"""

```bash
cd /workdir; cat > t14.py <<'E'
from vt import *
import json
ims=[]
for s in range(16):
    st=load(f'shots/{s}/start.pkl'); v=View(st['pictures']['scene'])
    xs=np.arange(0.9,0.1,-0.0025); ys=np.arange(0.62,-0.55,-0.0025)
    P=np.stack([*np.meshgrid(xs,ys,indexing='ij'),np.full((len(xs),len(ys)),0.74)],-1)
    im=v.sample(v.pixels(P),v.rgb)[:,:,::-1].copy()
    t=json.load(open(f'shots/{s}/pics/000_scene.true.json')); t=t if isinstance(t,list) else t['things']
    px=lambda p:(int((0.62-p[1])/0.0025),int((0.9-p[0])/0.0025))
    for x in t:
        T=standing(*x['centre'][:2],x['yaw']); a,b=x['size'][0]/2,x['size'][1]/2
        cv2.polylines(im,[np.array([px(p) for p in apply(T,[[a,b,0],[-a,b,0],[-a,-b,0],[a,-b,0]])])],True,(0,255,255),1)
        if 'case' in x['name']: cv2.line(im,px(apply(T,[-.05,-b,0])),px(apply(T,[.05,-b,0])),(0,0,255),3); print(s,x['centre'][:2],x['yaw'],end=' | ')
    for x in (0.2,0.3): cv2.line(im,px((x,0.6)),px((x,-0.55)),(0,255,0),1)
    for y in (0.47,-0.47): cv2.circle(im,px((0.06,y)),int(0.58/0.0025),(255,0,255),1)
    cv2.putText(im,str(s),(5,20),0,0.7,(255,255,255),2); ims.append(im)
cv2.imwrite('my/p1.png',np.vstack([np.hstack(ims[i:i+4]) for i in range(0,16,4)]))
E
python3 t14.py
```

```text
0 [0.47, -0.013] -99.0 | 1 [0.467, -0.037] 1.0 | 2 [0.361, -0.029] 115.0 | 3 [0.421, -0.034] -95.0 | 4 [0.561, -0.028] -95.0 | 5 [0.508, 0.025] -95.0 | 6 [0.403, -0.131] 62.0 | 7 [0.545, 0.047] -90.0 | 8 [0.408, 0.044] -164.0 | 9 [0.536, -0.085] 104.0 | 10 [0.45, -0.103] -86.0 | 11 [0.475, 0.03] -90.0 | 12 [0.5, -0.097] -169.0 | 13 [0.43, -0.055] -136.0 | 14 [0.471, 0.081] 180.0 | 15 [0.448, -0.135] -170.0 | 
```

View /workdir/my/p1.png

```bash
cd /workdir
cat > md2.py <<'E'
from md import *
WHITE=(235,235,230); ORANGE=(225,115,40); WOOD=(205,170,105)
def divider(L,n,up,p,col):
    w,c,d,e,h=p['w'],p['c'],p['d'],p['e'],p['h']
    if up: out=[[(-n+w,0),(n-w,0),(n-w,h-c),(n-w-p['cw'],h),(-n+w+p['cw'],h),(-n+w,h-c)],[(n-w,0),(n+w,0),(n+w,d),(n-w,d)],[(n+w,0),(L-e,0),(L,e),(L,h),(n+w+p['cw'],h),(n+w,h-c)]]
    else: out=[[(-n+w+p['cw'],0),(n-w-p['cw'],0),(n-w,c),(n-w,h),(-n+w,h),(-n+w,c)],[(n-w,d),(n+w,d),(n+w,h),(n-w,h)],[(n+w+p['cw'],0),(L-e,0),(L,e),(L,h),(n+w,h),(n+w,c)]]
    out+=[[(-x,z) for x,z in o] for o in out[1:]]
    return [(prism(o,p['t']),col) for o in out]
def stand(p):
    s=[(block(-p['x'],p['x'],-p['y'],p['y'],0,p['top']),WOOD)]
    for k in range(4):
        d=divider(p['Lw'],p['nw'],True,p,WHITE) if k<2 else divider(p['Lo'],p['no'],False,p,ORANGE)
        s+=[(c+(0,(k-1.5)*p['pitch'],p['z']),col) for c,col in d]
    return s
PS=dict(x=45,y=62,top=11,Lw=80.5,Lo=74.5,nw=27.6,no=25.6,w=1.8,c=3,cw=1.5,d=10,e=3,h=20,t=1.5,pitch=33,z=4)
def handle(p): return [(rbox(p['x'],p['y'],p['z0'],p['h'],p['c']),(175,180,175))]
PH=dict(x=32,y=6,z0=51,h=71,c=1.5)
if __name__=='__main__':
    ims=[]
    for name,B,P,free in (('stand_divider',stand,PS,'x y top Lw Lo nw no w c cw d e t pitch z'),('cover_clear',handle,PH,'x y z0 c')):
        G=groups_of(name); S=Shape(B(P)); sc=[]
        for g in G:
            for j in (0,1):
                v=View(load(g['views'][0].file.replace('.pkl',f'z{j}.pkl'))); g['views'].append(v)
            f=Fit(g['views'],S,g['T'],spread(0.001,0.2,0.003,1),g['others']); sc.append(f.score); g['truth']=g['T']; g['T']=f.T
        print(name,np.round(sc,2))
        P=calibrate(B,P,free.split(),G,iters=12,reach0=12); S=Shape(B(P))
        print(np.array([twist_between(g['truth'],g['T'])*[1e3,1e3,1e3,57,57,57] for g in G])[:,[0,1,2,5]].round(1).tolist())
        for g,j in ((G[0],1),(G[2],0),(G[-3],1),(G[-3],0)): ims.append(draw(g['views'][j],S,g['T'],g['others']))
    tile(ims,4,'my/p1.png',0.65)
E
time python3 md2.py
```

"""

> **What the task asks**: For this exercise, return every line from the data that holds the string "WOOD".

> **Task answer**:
WHITE=(235,235,230); ORANGE=(225,115,40); WOOD=(205,170,105)
    s=[(block(-p['x'],p['x'],-p['y'],p['y'],0,p['top']),WOOD)]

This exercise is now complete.